Using fungi in biohybrid robots is still “pretty new,” Mishra says. His team now hopes to test how such tech responds to other cues, such as gases and chemicals. One day, their robots’ sensory superpowers might help out in agriculture. Future shroom bots may walk through crop fields, testing soil health and other conditions as they go. 

Plant persistence 

While fungi may help robots better interact with the world, plant powers could help devices better survive it.  

“Many artificial [technologies] have a shelf life,” says ​​Fabian Meder. This materials scientist works at the Sant’Anna School of Advanced Studies in Pisa, Italy. Electronics start to break down in a few years. Yet the oldest living trees can stand tall for thousands of years. When it comes to longevity, this makes plants the clear winner, says Meder. And while broken electronics require repairs, plants can recover from damage.  

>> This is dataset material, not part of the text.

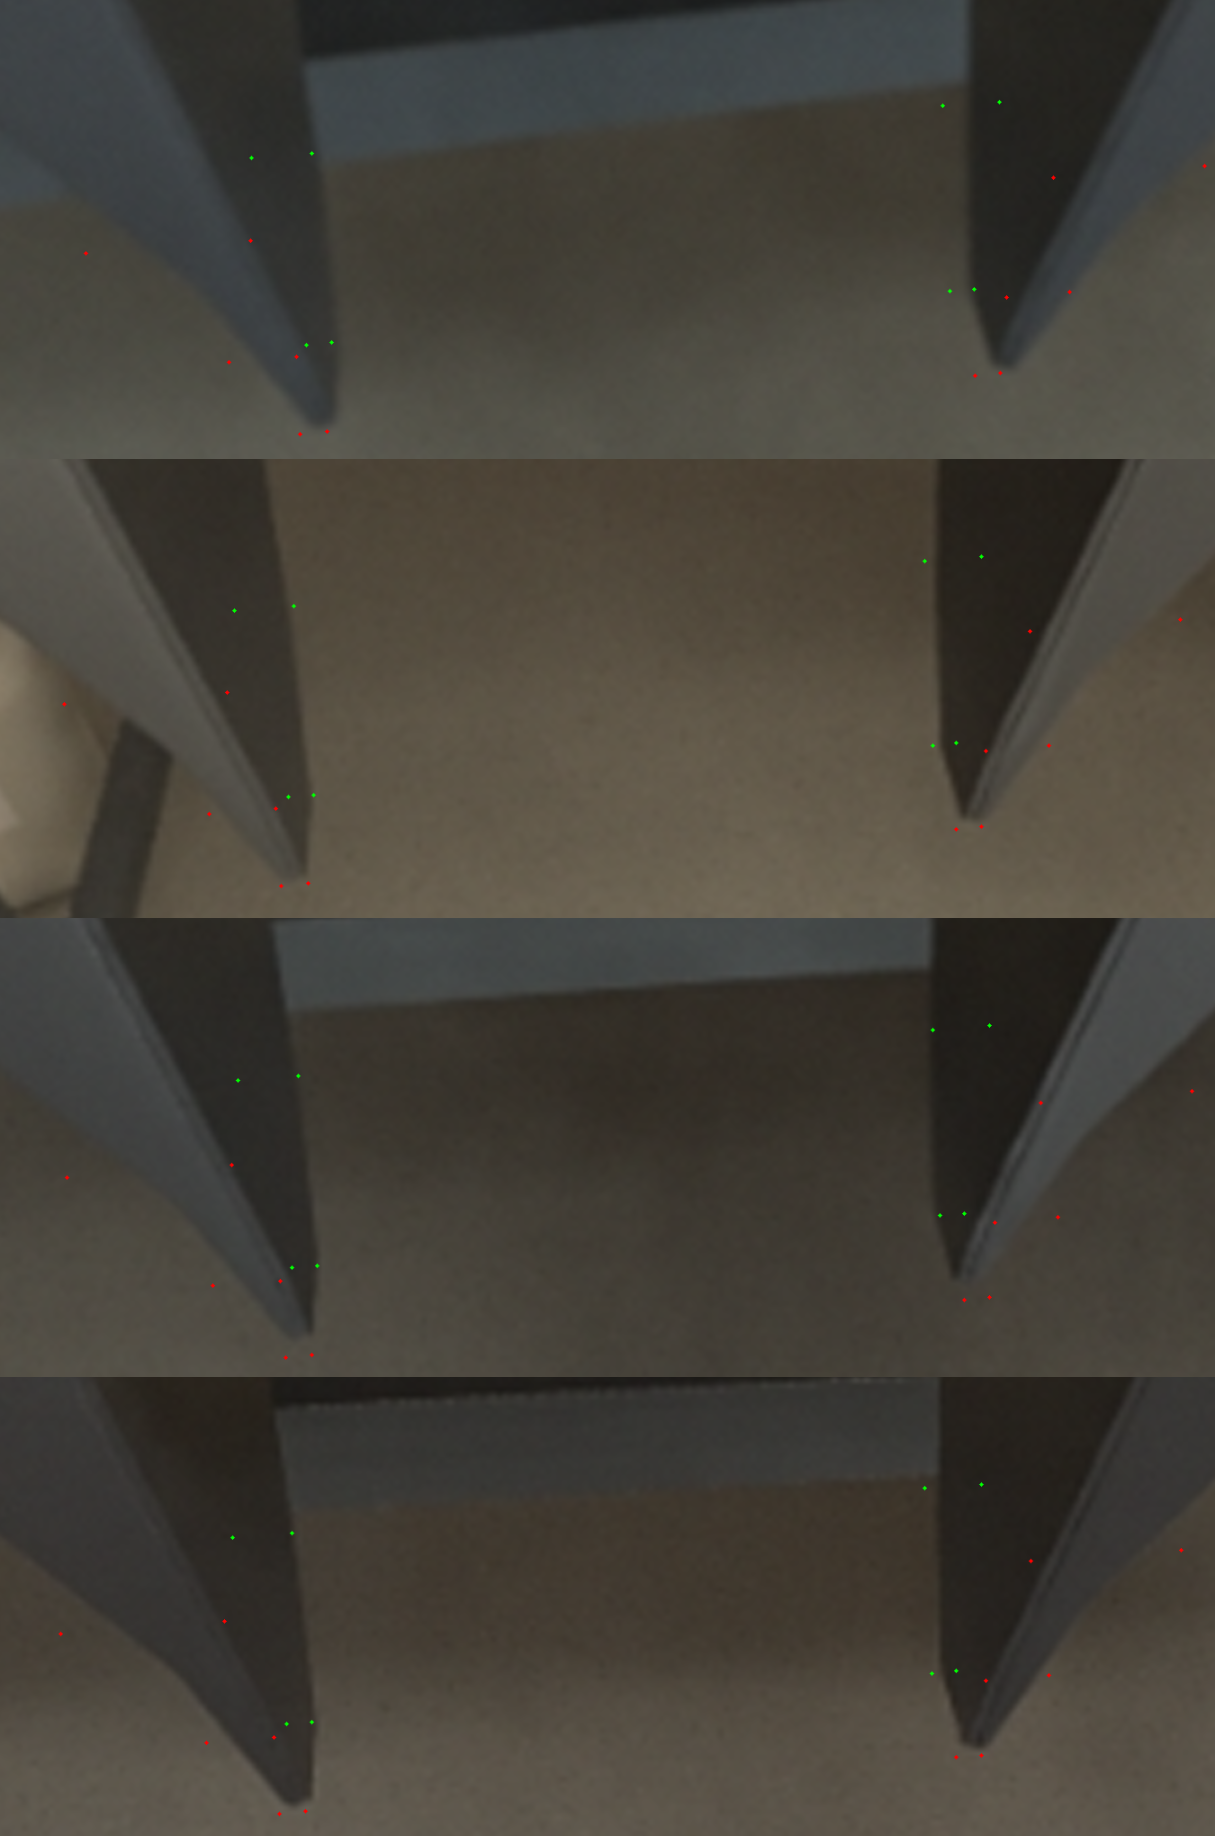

In his own research, Meder has witnessed firsthand the difference in durability between plants and electronic parts. Meder has designed artificial leaves that tap an unlikely energy source: static electricity. This type of electric charge is created when two objects touch, then separate.  

To harvest static electricity created by wind, Meder places artificial leaves on plants. The fake leaves include a layer of rubber — a material good at building up static charge. When wind rustles one of these bionic plants, the artificial leaves bump into real leaves. This creates static charges that pass into the inner tissue of the real plant leaf, producing a current. This energy can be harvested through electrodes placed in the plant leaf. Meder’s studies have shown that such devices can light up LED lights. 

Meder’s energy-harvesting tech relies on both plastics and plants to get the job done. “You may think that the plant is [the] fragile part, but it’s actually not,” says Meder. It’s “the artificial part which usually fails.” Mishaps such as cable breaks pose the biggest problem. And once a piece of gear is broken, it needs to be repaired. The plants, though, can adapt to different environments and heal themselves.  

Working with living materials does pose some extra design challenges. For one thing, it requires keeping those living parts alive, says Meder. Like fungi, plants need certain resources to stay healthy. “Photosynthesis is a big part of that.” To accommodate that need, engineers might use transparent materials to make parts that would otherwise block out sunlight. Or they might use lighter materials that don’t weigh leaves down.  

Certain plants would work better with Meder’s system than others. Evergreen trees, which keep their leaves throughout the year, are more ideal than deciduous plants that lose their leaves during winter. But Meder is excited about this new way to tap a potential energy source. “It’s always about harvesting [these] crumbs of energy which we otherwise would just lose.”  

Almost like those Doctor Who treeborgs surviving on the light of faraway stars.